T.G.I.F. That means it’s time for Dick’s Details from today’s podcast. Dick’s Details is a bunch of totally un-important stuff for you to stuff in one ear, so you can squeeze the important stuff that’s raining on your parade out the other ear, and you can grab a quick grin. Historians tell us that President John Quincy Adams kept a pet alligator in the White House. It seems to me that really, the pet alligator let John Quincy Adams live in the White House. If the answer is “It is illegal to display any human abnormality or freak of nature except for scientific purposes in Michigan,” what is the question? The only letter sounds you can make without using your tongue are m, p, h, f, and v. And now half of you are trying it aren’t you. And the other half are women.

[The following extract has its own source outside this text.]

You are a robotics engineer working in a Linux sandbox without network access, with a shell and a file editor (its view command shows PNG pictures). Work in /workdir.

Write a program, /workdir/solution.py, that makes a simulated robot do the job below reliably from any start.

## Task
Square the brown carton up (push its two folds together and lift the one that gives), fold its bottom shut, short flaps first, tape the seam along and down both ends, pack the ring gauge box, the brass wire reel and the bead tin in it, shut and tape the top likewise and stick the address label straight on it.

Other historians tell us that Hitler’s mother seriously considered aborting little Adolph, but her doctor talked her out of it. Way to go doc. Oh yes, if the answer is “It is illegal to display any human abnormality or freak of nature except for scientific purposes in Michigan,” the question is, “Why has Lady Ga Ga never performed in Detroit.” Coincidence, I think not. Don’t hit me with your rhinestone purse. Dick’s Details, they take your mind off your mind.

bear-background

 

Dick Summer Connection

Thursday, October 13th, 2016

I was wandering around in the middle of last night, and I decided to listen to a couple of the podcasts, because I wanted to hear if they worked the way I want them to. It’s not complicated really. I want them to give you a comfortable arm around the shoulder in the middle of the night, tell you a Bedtime Story, and remind you of how good it is to be a member of the Louie Louie Generation. Generally speaking, I think they do that. I especially like how today’s podcast ended with the words of Big Louie himself. He says, “Teach love, then just sit back and let it work.”

duckin-out-on-kids

Dick Summer Connection

Wednesday, October 12th, 2016

I mentioned yesterday that Lady Wonder Wench was a skier before I met her. In today’s podcast, there’s a true story about how she used to go skiing with a friend of hers by the name of Rose, and some guy named Bill. Evidently Rose never brought a guy with her, because she enjoyed trolling for ski instructors, and according to Ms. Wench Rose was usually quite successful, since she looked like some combination of Catherine Zeta Jones and Carmen Electra. Ms. Wench, who had not yet met me, and had therefore not fallen in true love/lust so she was in the early stages of some cheap bodily attraction to Bill. But Bill was either too testosterone challenged, or too stupid to notice, which did not do wonders for LWW’s ego. That led me to develop a satisfying fantasy about LWW and a ski lodge, in which I land a plane in the parking lot of the fancy ski lodge…the kind were the rooms cost about the same as access to the typical state Senator for a year, and the lobsters served at dinner are about the size of an SUV. The airplane’s engine gets the attention of everybody inside. Bill opens the door and a crowd gathers behind him. They watch as I step down from the cockpit, dressed in my white silk scarf, my goggles, my black leather jacket, my freshly pressed Dockers, and my up to the fanny soft brown leather riding boots. Remember, this is my fantasy, so I’m looking here borderline like Harrison Ford. I flip up my goggles, push the two ends of the white silk scarf into the pockets of my black leather jacket, and I stride across the lot. I walk right past Bill at the door. The crowd is silent. Then I spot Lady Wonder Wench sitting alone in a corner. I walk over to her slowly, right past Rose, who looks up adoringly…expectantly. I hold out my hand to Lady Wonder Wench who stands up gracefully and looks at me in amazement. (I’ve just ignored Rose, remember.) Rose’s lips are quivering, and a tear wells up in her eye. She half reaches out her hand toward me, but I ignore her, and I guide Lady Wonder Wench to the door, right past Bill, and out into the parking lot to the waiting airplane. I help Lady Wonder Wench up into the cockpit, buckle her seat belt, close and latch the door, and the engine starts with one turn of the prop. We power up, and roar straight up into the full moon. When we pass 5,200 feet (one mile) I engage the auto pilot. And I leave the rest of my fantasy to your imagination. Eat your heart out Bill. And keep your hands to yourself.